MESSAGGIO PER UN AQUILA CHE SI CREDE UN POLLO (con audio)

Stamattina mi sveglio nel nostro grande letto vuoto. Senza pensare a null’altro e dato che  i nostri figli sono in mani sicure, vado a correre per un po’. Mentre lo faccio, ascolto le parole in inglese di Anthony De Mello, gesuita, psicoterapeuta e scrittore indiano, che ho “conosciuto” tanti anni fa grazie a quel Francesco che ringrazio per ciò che sta facendo per me in questo periodo della mia vita.
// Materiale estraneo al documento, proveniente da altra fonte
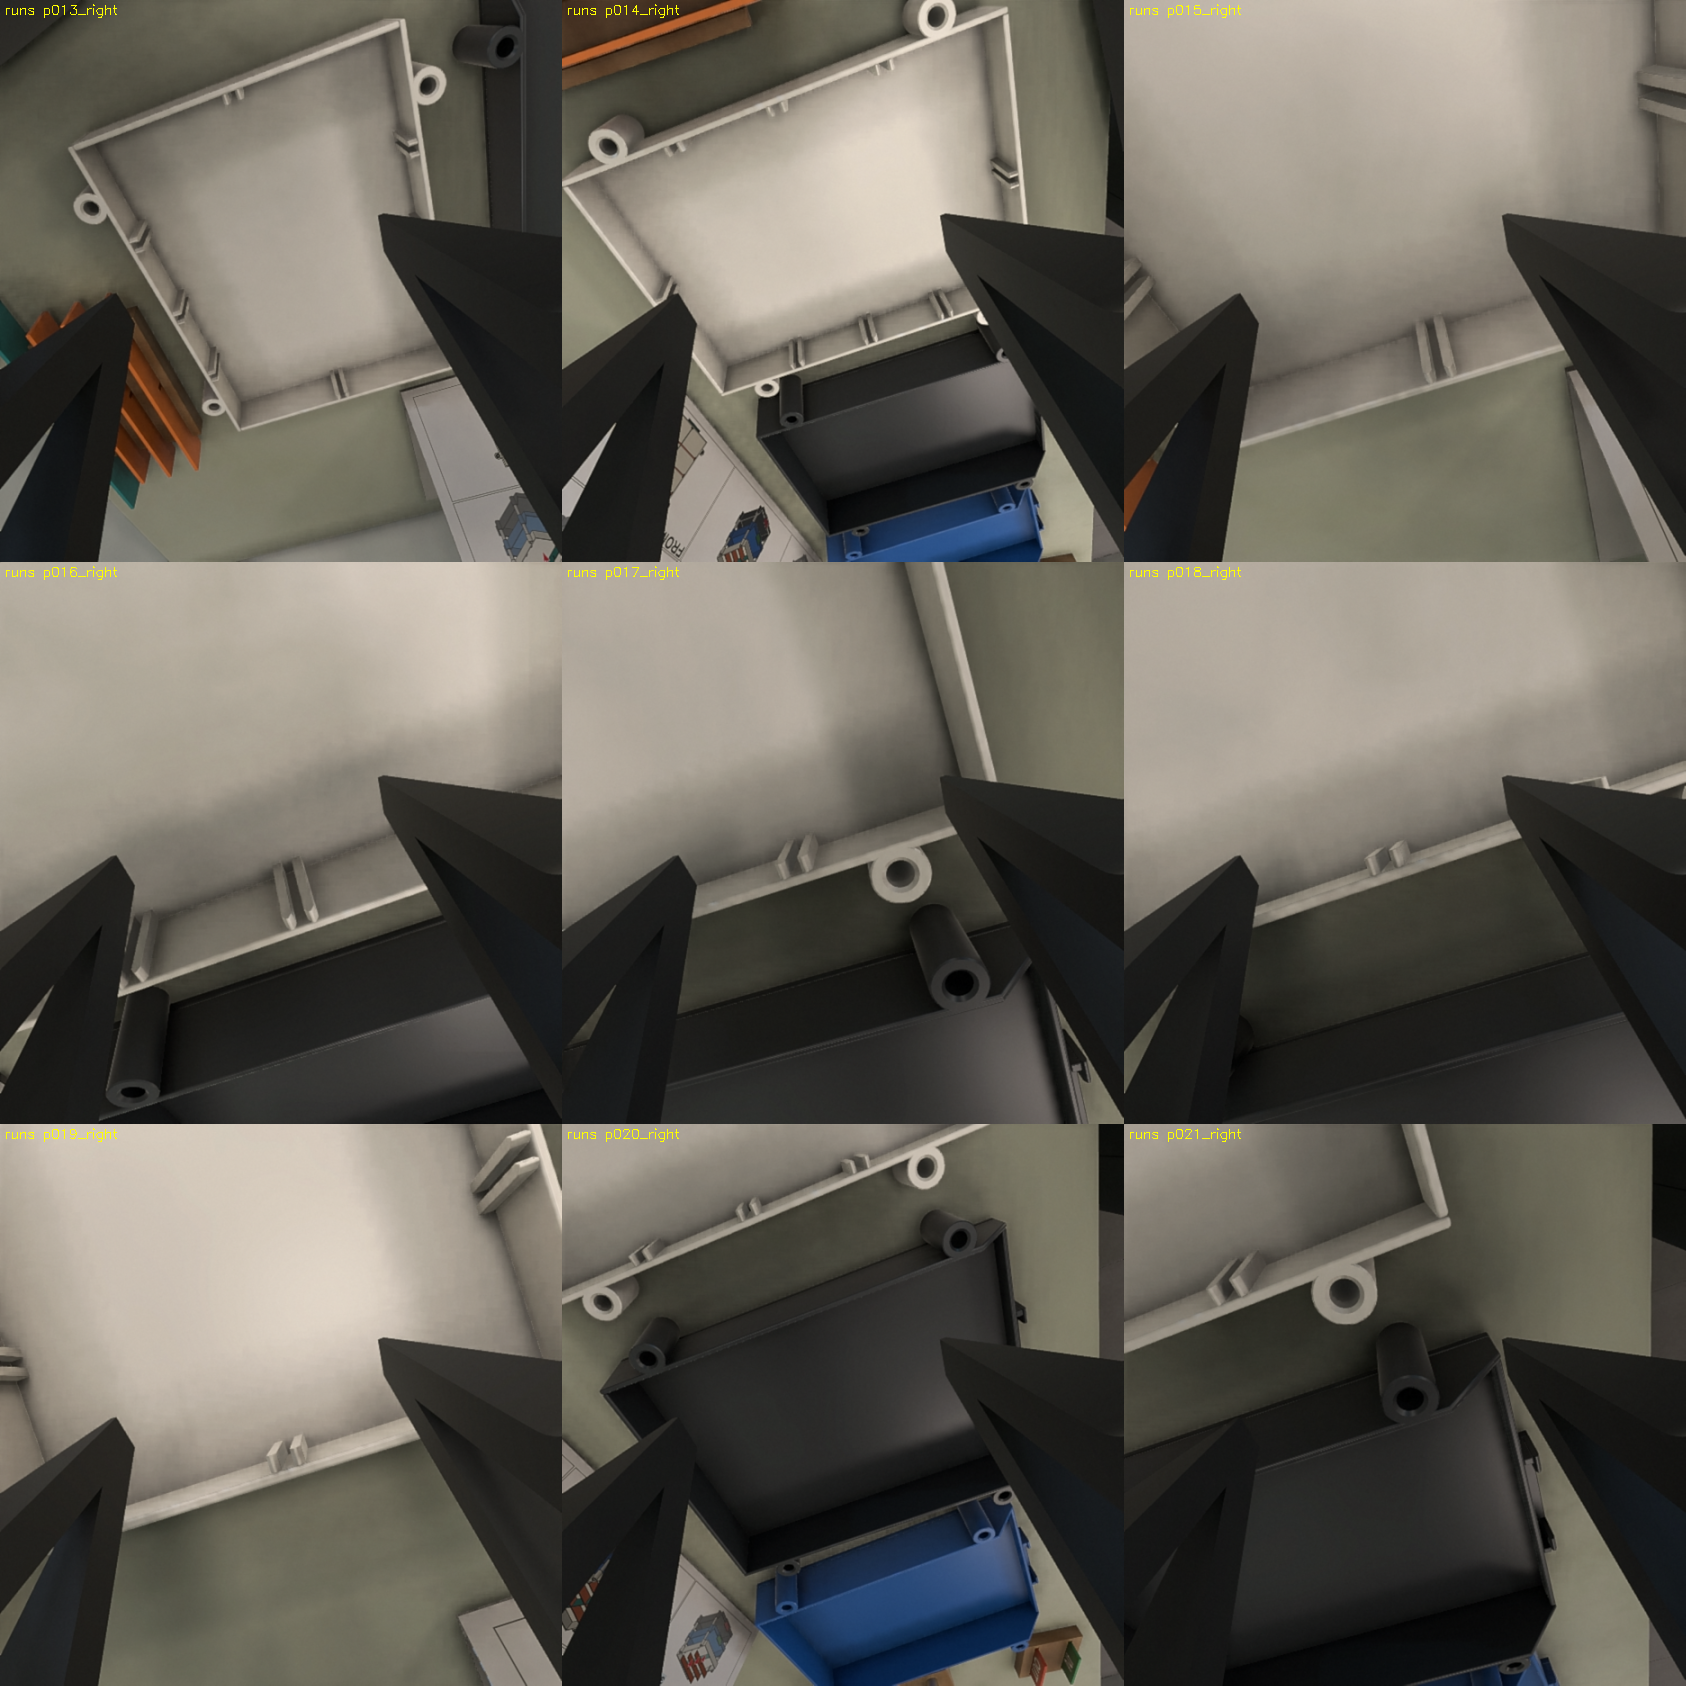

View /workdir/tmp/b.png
Una volta rientrato, dopo aver fatto gli altri esercizi, quelli che mi aiutano a stare bene nella mente e nello spirito, mi metto a cercare quel libro che contiene la trascrizione in italiano di quello che ho ascoltato poco prima e mi viene voglia di leggere a voce alta quelle riflessioni sulla rinuncia, perché “nemmeno la rinuncia è la soluzione giusta. Quando si rinuncia a qualcosa, si rimane per sempre legati all’oggetto della rinuncia“.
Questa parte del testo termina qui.